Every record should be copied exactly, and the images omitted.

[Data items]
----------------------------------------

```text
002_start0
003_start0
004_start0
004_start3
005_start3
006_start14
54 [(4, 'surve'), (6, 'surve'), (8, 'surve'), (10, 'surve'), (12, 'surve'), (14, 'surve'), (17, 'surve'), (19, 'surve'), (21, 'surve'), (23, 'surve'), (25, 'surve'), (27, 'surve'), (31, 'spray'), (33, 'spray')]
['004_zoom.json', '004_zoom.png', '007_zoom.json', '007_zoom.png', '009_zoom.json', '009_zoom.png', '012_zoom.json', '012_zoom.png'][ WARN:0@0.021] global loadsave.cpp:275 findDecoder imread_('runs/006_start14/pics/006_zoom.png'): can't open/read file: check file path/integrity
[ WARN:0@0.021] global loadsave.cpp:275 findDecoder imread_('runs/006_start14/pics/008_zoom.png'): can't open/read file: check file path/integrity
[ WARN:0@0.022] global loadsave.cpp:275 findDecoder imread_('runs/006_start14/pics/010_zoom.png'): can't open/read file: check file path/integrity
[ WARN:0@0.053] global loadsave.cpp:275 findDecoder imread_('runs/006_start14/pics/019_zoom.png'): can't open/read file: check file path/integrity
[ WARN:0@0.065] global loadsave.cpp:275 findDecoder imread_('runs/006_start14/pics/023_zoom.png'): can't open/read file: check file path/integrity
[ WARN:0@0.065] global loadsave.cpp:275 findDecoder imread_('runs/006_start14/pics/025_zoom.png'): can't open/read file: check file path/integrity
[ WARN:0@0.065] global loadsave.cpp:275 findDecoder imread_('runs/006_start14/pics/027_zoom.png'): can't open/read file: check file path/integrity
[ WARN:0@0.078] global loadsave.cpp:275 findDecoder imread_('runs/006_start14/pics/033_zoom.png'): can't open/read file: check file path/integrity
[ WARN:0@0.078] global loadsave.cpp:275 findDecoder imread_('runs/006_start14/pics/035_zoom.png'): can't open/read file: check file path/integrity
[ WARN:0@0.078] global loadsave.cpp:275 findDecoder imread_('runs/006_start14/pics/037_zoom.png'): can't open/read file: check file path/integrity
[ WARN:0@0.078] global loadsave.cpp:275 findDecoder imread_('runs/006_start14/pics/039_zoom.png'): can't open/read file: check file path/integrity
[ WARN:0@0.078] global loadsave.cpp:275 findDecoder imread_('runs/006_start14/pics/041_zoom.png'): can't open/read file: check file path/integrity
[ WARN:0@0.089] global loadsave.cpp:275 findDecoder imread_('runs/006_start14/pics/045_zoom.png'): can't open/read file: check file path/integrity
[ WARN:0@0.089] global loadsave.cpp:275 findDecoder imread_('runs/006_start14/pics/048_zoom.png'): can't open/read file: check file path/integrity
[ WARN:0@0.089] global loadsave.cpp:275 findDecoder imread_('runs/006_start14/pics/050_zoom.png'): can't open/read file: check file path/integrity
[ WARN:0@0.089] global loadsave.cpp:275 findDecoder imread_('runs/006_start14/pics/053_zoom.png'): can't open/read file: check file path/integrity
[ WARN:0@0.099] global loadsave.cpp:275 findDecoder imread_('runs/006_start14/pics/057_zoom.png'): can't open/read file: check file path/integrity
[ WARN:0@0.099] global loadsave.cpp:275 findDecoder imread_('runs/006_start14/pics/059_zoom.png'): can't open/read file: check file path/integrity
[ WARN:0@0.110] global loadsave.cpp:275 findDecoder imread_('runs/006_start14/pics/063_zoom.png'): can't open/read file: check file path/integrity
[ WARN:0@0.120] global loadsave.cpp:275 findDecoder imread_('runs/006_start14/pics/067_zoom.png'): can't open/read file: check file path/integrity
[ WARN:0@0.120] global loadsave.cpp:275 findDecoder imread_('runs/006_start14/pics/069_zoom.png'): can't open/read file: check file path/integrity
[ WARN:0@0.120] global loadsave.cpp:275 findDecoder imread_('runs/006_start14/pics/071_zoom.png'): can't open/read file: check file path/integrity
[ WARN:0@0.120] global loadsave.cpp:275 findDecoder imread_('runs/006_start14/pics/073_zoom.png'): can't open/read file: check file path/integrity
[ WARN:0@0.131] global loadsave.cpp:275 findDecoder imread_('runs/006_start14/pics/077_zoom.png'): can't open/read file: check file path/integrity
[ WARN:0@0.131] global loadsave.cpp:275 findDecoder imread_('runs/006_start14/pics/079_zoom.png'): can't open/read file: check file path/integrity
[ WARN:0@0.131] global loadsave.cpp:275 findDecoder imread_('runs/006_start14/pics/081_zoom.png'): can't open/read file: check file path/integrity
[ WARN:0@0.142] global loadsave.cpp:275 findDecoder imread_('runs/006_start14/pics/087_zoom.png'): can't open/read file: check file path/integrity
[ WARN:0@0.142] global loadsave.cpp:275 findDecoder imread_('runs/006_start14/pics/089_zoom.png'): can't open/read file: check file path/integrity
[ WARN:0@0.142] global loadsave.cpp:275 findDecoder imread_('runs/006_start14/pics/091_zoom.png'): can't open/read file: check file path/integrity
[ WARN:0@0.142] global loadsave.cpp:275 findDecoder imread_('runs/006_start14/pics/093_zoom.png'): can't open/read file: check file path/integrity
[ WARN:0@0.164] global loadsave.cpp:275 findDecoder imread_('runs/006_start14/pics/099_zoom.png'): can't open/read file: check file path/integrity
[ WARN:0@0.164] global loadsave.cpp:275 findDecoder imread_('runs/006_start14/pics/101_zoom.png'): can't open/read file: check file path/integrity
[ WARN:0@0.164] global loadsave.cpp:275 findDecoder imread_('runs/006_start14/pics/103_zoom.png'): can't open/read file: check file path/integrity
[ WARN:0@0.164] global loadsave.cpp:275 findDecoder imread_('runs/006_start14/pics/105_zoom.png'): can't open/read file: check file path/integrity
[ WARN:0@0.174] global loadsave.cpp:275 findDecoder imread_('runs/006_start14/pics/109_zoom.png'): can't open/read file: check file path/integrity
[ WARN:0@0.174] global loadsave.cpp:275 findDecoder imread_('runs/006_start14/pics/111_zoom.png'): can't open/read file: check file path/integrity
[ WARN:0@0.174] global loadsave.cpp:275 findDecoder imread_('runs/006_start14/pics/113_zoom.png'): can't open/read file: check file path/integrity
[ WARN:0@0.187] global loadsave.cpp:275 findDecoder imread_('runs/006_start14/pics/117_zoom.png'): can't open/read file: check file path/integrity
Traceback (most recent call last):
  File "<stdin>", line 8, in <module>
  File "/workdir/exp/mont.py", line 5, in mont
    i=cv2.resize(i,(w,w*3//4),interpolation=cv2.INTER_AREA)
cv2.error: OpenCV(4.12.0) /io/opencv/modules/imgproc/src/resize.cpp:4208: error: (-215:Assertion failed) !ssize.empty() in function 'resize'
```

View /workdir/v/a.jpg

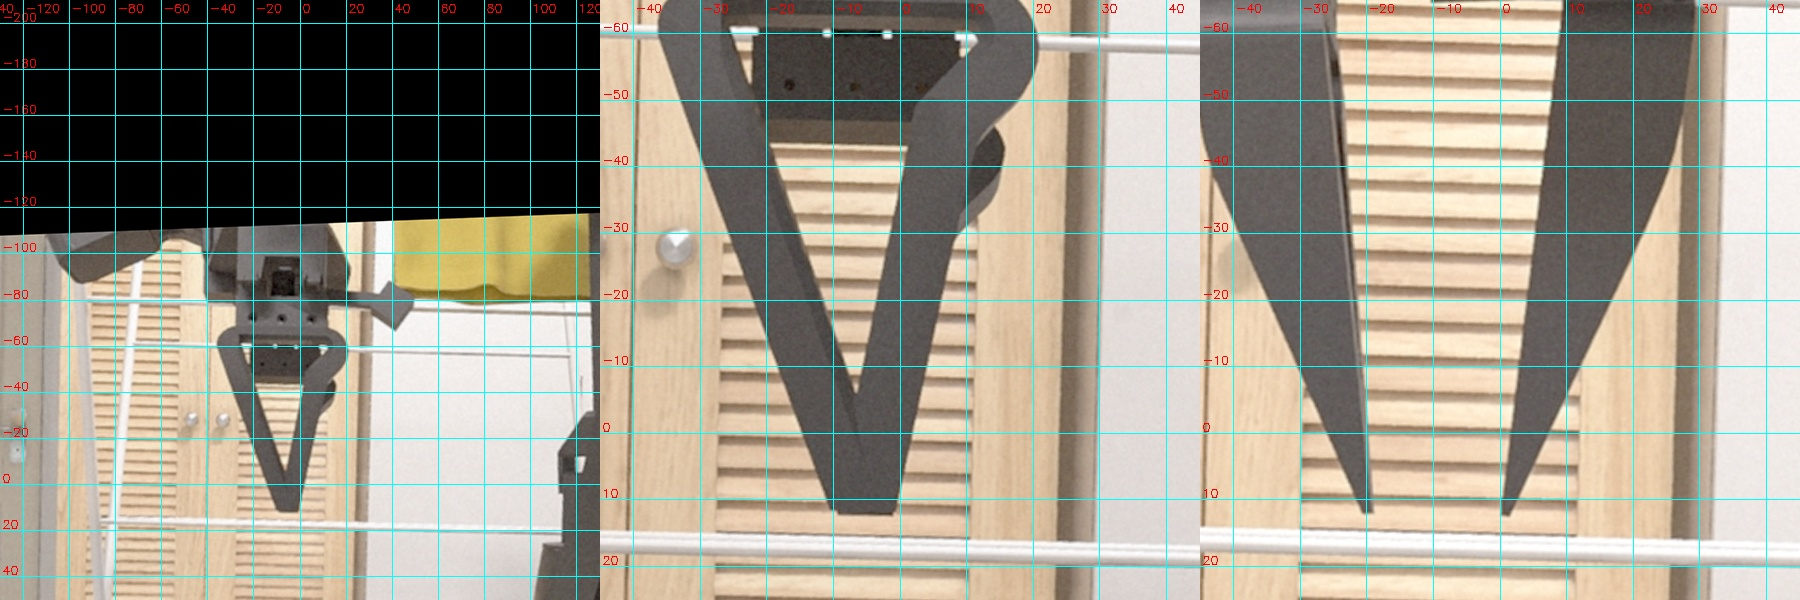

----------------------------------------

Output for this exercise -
```text
002_start0
003_start0
004_start0
004_start3
005_start3
006_start14
54 [(4, 'surve'), (6, 'surve'), (8, 'surve'), (10, 'surve'), (12, 'surve'), (14, 'surve'), (17, 'surve'), (19, 'surve'), (21, 'surve'), (23, 'surve'), (25, 'surve'), (27, 'surve'), (31, 'spray'), (33, 'spray')]
['004_zoom.json', '004_zoom.png', '007_zoom.json', '007_zoom.png', '009_zoom.json', '009_zoom.png', '012_zoom.json', '012_zoom.png'][ WARN:0@0.021] global loadsave.cpp:275 findDecoder imread_('runs/006_start14/pics/006_zoom.png'): can't open/read file: check file path/integrity
[ WARN:0@0.021] global loadsave.cpp:275 findDecoder imread_('runs/006_start14/pics/008_zoom.png'): can't open/read file: check file path/integrity
[ WARN:0@0.022] global loadsave.cpp:275 findDecoder imread_('runs/006_start14/pics/010_zoom.png'): can't open/read file: check file path/integrity
[ WARN:0@0.053] global loadsave.cpp:275 findDecoder imread_('runs/006_start14/pics/019_zoom.png'): can't open/read file: check file path/integrity
[ WARN:0@0.065] global loadsave.cpp:275 findDecoder imread_('runs/006_start14/pics/023_zoom.png'): can't open/read file: check file path/integrity
[ WARN:0@0.065] global loadsave.cpp:275 findDecoder imread_('runs/006_start14/pics/025_zoom.png'): can't open/read file: check file path/integrity
[ WARN:0@0.065] global loadsave.cpp:275 findDecoder imread_('runs/006_start14/pics/027_zoom.png'): can't open/read file: check file path/integrity
[ WARN:0@0.078] global loadsave.cpp:275 findDecoder imread_('runs/006_start14/pics/033_zoom.png'): can't open/read file: check file path/integrity
[ WARN:0@0.078] global loadsave.cpp:275 findDecoder imread_('runs/006_start14/pics/035_zoom.png'): can't open/read file: check file path/integrity
[ WARN:0@0.078] global loadsave.cpp:275 findDecoder imread_('runs/006_start14/pics/037_zoom.png'): can't open/read file: check file path/integrity
[ WARN:0@0.078] global loadsave.cpp:275 findDecoder imread_('runs/006_start14/pics/039_zoom.png'): can't open/read file: check file path/integrity
[ WARN:0@0.078] global loadsave.cpp:275 findDecoder imread_('runs/006_start14/pics/041_zoom.png'): can't open/read file: check file path/integrity
[ WARN:0@0.089] global loadsave.cpp:275 findDecoder imread_('runs/006_start14/pics/045_zoom.png'): can't open/read file: check file path/integrity
[ WARN:0@0.089] global loadsave.cpp:275 findDecoder imread_('runs/006_start14/pics/048_zoom.png'): can't open/read file: check file path/integrity
[ WARN:0@0.089] global loadsave.cpp:275 findDecoder imread_('runs/006_start14/pics/050_zoom.png'): can't open/read file: check file path/integrity
[ WARN:0@0.089] global loadsave.cpp:275 findDecoder imread_('runs/006_start14/pics/053_zoom.png'): can't open/read file: check file path/integrity
[ WARN:0@0.099] global loadsave.cpp:275 findDecoder imread_('runs/006_start14/pics/057_zoom.png'): can't open/read file: check file path/integrity
[ WARN:0@0.099] global loadsave.cpp:275 findDecoder imread_('runs/006_start14/pics/059_zoom.png'): can't open/read file: check file path/integrity
[ WARN:0@0.110] global loadsave.cpp:275 findDecoder imread_('runs/006_start14/pics/063_zoom.png'): can't open/read file: check file path/integrity
[ WARN:0@0.120] global loadsave.cpp:275 findDecoder imread_('runs/006_start14/pics/067_zoom.png'): can't open/read file: check file path/integrity
[ WARN:0@0.120] global loadsave.cpp:275 findDecoder imread_('runs/006_start14/pics/069_zoom.png'): can't open/read file: check file path/integrity
[ WARN:0@0.120] global loadsave.cpp:275 findDecoder imread_('runs/006_start14/pics/071_zoom.png'): can't open/read file: check file path/integrity
[ WARN:0@0.120] global loadsave.cpp:275 findDecoder imread_('runs/006_start14/pics/073_zoom.png'): can't open/read file: check file path/integrity
[ WARN:0@0.131] global loadsave.cpp:275 findDecoder imread_('runs/006_start14/pics/077_zoom.png'): can't open/read file: check file path/integrity
[ WARN:0@0.131] global loadsave.cpp:275 findDecoder imread_('runs/006_start14/pics/079_zoom.png'): can't open/read file: check file path/integrity
[ WARN:0@0.131] global loadsave.cpp:275 findDecoder imread_('runs/006_start14/pics/081_zoom.png'): can't open/read file: check file path/integrity
[ WARN:0@0.142] global loadsave.cpp:275 findDecoder imread_('runs/006_start14/pics/087_zoom.png'): can't open/read file: check file path/integrity
[ WARN:0@0.142] global loadsave.cpp:275 findDecoder imread_('runs/006_start14/pics/089_zoom.png'): can't open/read file: check file path/integrity
[ WARN:0@0.142] global loadsave.cpp:275 findDecoder imread_('runs/006_start14/pics/091_zoom.png'): can't open/read file: check file path/integrity
[ WARN:0@0.142] global loadsave.cpp:275 findDecoder imread_('runs/006_start14/pics/093_zoom.png'): can't open/read file: check file path/integrity
[ WARN:0@0.164] global loadsave.cpp:275 findDecoder imread_('runs/006_start14/pics/099_zoom.png'): can't open/read file: check file path/integrity
[ WARN:0@0.164] global loadsave.cpp:275 findDecoder imread_('runs/006_start14/pics/101_zoom.png'): can't open/read file: check file path/integrity
[ WARN:0@0.164] global loadsave.cpp:275 findDecoder imread_('runs/006_start14/pics/103_zoom.png'): can't open/read file: check file path/integrity
[ WARN:0@0.164] global loadsave.cpp:275 findDecoder imread_('runs/006_start14/pics/105_zoom.png'): can't open/read file: check file path/integrity
[ WARN:0@0.174] global loadsave.cpp:275 findDecoder imread_('runs/006_start14/pics/109_zoom.png'): can't open/read file: check file path/integrity
[ WARN:0@0.174] global loadsave.cpp:275 findDecoder imread_('runs/006_start14/pics/111_zoom.png'): can't open/read file: check file path/integrity
[ WARN:0@0.174] global loadsave.cpp:275 findDecoder imread_('runs/006_start14/pics/113_zoom.png'): can't open/read file: check file path/integrity
[ WARN:0@0.187] global loadsave.cpp:275 findDecoder imread_('runs/006_start14/pics/117_zoom.png'): can't open/read file: check file path/integrity
Traceback (most recent call last):
  File "<stdin>", line 8, in <module>
  File "/workdir/exp/mont.py", line 5, in mont
    i=cv2.resize(i,(w,w*3//4),interpolation=cv2.INTER_AREA)
cv2.error: OpenCV(4.12.0) /io/opencv/modules/imgproc/src/resize.cpp:4208: error: (-215:Assertion failed) !ssize.empty() in function 'resize'
```

View /workdir/v/a.jpg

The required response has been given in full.